Re: How to compute functions defined by recurrences?

k is -0.120526166805581503451769239491718240700000837213342230433749796337295780027993182203117298864948031052323469664... thanks to PARI's fast prodnumrat.

I started by computing the leading coefficients and saw they were growing quickly, so I thought to look at their first quotients. These seemed to be growing linearly, so I looked at their differences and it seemed to settle down pretty quickly to 1.5 so I was fairly sure the main term would be something like 1.5k + a for some a. Solving for a with as large a term as I could quickly compute I saw it was suspiciously close to -1.5, so the total looked like 1.5 * 3 * 4.5 * ... * 1.5(n-1) which is just (n-1)! times 1.5^(n-1). I chose to write 1.5^n because it was neater and absorb the extra 1.5 into the constant.

On Mon, Sep 23, 2024 at 2:23 PM kevin lucas <lucaskevin296@gmail.com> wrote:

Thanks so much for your replies! I’m amazed how fast you got somewhere and still trying to digest all of it, but I think I have more than enough to continue with for now. To Charles, how did you guess the (n-1)! for the leading coefficient?

Also if there's a way to get enough digits of k to try to recognize it I’d be very interested.

On Mon 23. Sep 2024 at 19:09, Charles Greathouse <crgreathouse@gmail.com> wrote:

And indeed
-5/36 * prodnumrat(1-5/24/k/(3*(k-1)/2),2)

is about -0.1205, so my empirical k was (approximately) correct.

I recognize that this doesn't address the part of your question about computing the whole polynomial for large n. My code generates D_250(x) in about 8 seconds, which isn't bad considering the output is around 1 MB (a bit more printed, a bit less internal). I'm sure there are clever ways to do it better but if you need a bit output it's never going to be super fast.

On Mon, Sep 23, 2024 at 12:36 PM Charles Greathouse <crgreathouse@gmail.com> wrote:

I'm not afraid of inflicting bad code (or embarrassing myself) on the list, so I'll give

D(n)=if(n==0, return(1)); my(d=D(n-1)); x^2*(1-x)^2*(d')/2 + intformal((1-5*x^2)*d)/8

which I think is the naive transcription of the definition. Let's use f(n) as the leading coefficient of D_n(x). Then, speaking purely numerically, it looks like

f(n)/f(n-1) = 1.5n + C

where the constant looks suspiciously like -1.5. If that's right, you should have a factorial-like function as the leading coefficient, something like

f(n) = -k * (n-1)! * (3/2)^n

Numerically it seems to work pretty well with a constant k near 0.120.

OK, so how did we do?

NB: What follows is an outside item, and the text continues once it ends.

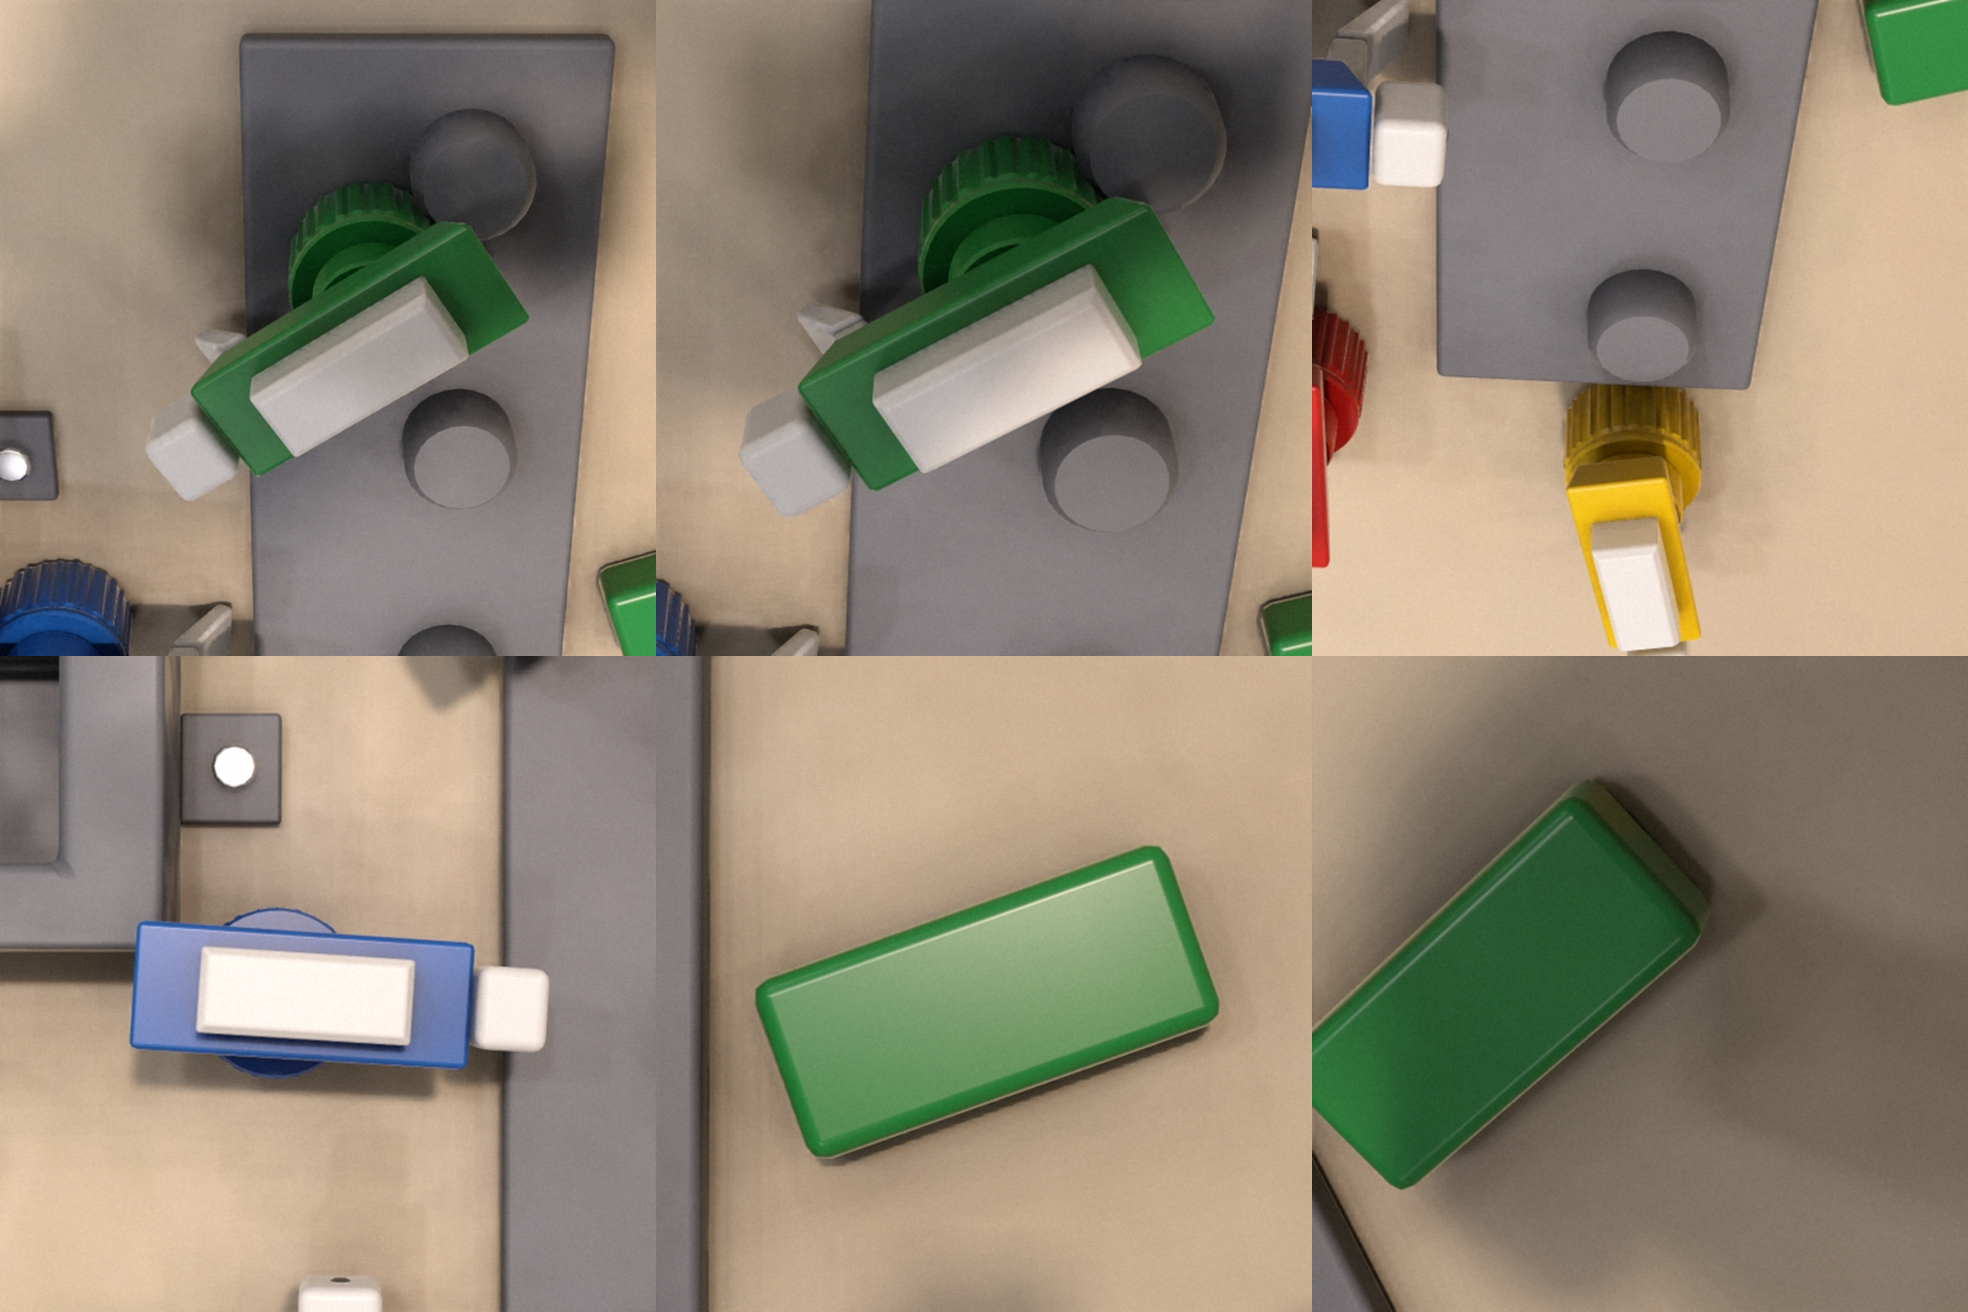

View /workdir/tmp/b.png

From the defining formula, it looks like

f(n) = prod(k=1,n, (3*k-3)/2-5/24/k)

which indeed has the (n-1)! * (3/2)^n but I missed the correction term.

On Mon, Sep 23, 2024 at 11:06 AM kevin lucas <lucaskevin296@gmail.com> wrote:

In some recent work I found myself having to investigate the asymptotics of the Debye polynomials, which I will here take as *defined* by the following integrodifferential recurrence:

$D_{n+1}(x)= \frac{1}{2}x^2(1-x)^2D'_n(x) + \frac{1}{8}\int_0^x(1-5t^2)D_n(t)dt$

with $D_0(x)=1$

These are polynomials of degree 3n. I mostly care about the leading term as n grows, but I'd also like to know how to compute these polynomials to high degree assuming only this recurrence. I have a horribly slow and ugly GP script which I am too embarrassed by to inflict on this list, and it doesn't go high enough to get the digits to guess at asymptotics.

More generally, I can't find from the usual sources how to accelerate computing families of *functions* given by recurrences. If for example all one had was this recurrence for Bernoulli polynomials, could one easily compute B_1000(x) (or at least an arbitrary coefficient) in PARI/GP?

As usual any help, comments or references are appreciated.